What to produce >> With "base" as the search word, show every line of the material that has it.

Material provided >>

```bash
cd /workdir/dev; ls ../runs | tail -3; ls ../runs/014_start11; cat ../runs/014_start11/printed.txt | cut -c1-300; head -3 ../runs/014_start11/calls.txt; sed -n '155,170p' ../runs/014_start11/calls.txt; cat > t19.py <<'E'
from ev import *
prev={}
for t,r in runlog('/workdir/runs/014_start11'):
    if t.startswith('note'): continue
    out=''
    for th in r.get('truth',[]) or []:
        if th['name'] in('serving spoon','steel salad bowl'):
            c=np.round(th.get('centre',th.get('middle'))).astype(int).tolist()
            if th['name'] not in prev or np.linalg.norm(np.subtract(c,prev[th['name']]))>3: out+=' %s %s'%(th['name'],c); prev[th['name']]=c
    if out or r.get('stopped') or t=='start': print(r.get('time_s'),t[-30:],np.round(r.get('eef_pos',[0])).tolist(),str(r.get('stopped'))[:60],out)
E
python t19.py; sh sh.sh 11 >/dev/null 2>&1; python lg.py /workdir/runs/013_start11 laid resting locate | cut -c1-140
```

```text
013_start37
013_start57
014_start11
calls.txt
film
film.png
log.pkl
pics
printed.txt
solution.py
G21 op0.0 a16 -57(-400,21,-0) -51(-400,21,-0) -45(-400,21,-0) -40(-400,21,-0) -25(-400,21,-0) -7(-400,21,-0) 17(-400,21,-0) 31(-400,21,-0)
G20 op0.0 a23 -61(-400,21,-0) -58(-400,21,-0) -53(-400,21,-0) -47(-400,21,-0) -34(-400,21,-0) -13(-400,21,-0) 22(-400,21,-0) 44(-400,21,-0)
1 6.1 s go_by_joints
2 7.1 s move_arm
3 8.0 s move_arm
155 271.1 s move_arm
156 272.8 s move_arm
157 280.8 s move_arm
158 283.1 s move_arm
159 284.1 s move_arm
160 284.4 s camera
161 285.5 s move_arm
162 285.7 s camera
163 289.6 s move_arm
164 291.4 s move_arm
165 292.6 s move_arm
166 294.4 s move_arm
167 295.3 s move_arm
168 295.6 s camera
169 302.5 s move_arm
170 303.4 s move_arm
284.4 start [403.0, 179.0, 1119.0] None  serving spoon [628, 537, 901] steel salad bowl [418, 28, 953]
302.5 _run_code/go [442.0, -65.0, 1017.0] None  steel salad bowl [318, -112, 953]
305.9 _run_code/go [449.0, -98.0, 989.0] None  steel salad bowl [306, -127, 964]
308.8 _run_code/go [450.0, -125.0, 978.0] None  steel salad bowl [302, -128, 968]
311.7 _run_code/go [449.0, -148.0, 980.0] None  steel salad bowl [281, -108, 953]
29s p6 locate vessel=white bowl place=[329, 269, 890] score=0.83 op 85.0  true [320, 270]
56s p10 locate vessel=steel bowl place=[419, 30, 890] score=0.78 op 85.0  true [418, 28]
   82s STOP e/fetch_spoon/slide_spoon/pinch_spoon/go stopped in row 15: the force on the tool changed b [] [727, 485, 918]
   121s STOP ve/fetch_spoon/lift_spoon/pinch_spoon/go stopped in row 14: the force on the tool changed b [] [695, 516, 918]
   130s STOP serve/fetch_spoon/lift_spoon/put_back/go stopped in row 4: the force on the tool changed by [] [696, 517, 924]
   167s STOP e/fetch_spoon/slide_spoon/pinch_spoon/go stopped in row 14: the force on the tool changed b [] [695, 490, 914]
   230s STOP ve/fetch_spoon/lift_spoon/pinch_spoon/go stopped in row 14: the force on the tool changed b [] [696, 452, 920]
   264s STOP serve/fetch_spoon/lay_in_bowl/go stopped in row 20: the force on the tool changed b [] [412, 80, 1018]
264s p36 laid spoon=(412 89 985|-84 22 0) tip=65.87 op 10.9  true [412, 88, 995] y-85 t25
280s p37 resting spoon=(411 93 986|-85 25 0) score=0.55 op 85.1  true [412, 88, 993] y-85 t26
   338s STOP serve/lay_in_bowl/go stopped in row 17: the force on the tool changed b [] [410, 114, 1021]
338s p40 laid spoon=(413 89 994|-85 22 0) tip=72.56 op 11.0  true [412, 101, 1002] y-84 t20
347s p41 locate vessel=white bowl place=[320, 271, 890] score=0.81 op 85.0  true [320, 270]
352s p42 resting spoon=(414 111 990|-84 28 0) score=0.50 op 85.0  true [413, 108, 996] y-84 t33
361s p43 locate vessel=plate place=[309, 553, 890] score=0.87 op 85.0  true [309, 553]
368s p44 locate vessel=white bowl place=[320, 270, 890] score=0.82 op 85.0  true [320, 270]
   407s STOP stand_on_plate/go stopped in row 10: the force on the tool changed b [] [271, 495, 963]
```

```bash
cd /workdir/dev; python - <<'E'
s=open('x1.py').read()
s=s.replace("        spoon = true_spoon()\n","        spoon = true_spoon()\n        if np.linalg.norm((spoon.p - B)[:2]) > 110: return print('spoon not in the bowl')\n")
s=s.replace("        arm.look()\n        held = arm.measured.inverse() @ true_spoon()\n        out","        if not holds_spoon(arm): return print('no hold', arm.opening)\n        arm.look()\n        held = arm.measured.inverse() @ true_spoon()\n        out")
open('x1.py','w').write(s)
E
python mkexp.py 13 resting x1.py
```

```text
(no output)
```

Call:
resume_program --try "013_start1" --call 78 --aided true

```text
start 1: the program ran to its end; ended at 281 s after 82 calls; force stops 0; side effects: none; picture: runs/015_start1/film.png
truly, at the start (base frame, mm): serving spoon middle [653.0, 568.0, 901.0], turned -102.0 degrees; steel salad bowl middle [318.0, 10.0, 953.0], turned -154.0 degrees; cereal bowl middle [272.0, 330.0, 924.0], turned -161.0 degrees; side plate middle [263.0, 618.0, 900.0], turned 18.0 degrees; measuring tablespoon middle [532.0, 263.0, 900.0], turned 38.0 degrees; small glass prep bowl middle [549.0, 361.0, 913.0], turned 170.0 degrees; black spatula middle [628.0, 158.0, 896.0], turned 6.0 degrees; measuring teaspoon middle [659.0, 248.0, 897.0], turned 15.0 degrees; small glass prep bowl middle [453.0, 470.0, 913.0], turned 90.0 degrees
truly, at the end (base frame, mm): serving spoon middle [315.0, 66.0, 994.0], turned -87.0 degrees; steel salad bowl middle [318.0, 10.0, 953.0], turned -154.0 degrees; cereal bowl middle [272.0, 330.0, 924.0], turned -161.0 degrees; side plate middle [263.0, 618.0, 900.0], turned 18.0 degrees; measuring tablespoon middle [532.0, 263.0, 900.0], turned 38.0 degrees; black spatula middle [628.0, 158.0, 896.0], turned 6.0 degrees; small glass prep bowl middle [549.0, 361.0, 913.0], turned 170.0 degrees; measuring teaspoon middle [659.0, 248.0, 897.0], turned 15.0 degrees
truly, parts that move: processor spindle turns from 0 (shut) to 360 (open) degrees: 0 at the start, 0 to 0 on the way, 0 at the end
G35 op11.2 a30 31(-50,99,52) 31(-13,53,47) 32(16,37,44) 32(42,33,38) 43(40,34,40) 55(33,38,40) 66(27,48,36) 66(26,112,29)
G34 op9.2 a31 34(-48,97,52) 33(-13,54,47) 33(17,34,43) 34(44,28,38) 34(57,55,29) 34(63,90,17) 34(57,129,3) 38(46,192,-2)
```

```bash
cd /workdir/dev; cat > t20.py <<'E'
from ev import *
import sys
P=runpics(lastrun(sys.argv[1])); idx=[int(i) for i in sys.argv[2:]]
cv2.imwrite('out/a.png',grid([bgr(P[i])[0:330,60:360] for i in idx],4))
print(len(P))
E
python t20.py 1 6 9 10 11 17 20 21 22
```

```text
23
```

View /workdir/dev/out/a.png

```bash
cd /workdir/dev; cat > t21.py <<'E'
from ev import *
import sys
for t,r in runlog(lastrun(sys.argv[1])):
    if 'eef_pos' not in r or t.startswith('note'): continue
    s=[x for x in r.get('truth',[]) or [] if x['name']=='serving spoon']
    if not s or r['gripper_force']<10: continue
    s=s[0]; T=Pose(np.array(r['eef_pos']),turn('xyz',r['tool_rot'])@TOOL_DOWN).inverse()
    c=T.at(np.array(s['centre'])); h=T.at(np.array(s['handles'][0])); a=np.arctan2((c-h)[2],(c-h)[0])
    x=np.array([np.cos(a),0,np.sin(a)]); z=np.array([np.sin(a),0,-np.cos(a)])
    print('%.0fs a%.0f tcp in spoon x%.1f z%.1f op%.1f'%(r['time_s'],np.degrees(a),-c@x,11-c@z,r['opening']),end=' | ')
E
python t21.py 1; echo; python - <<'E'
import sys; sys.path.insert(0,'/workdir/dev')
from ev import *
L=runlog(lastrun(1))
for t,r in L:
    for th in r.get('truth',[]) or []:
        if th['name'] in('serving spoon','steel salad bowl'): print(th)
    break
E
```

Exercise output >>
truly, at the start (base frame, mm): serving spoon middle [653.0, 568.0, 901.0], turned -102.0 degrees; steel salad bowl middle [318.0, 10.0, 953.0], turned -154.0 degrees; cereal bowl middle [272.0, 330.0, 924.0], turned -161.0 degrees; side plate middle [263.0, 618.0, 900.0], turned 18.0 degrees; measuring tablespoon middle [532.0, 263.0, 900.0], turned 38.0 degrees; small glass prep bowl middle [549.0, 361.0, 913.0], turned 170.0 degrees; black spatula middle [628.0, 158.0, 896.0], turned 6.0 degrees; measuring teaspoon middle [659.0, 248.0, 897.0], turned 15.0 degrees; small glass prep bowl middle [453.0, 470.0, 913.0], turned 90.0 degrees
truly, at the end (base frame, mm): serving spoon middle [315.0, 66.0, 994.0], turned -87.0 degrees; steel salad bowl middle [318.0, 10.0, 953.0], turned -154.0 degrees; cereal bowl middle [272.0, 330.0, 924.0], turned -161.0 degrees; side plate middle [263.0, 618.0, 900.0], turned 18.0 degrees; measuring tablespoon middle [532.0, 263.0, 900.0], turned 38.0 degrees; black spatula middle [628.0, 158.0, 896.0], turned 6.0 degrees; small glass prep bowl middle [549.0, 361.0, 913.0], turned 170.0 degrees; measuring teaspoon middle [659.0, 248.0, 897.0], turned 15.0 degrees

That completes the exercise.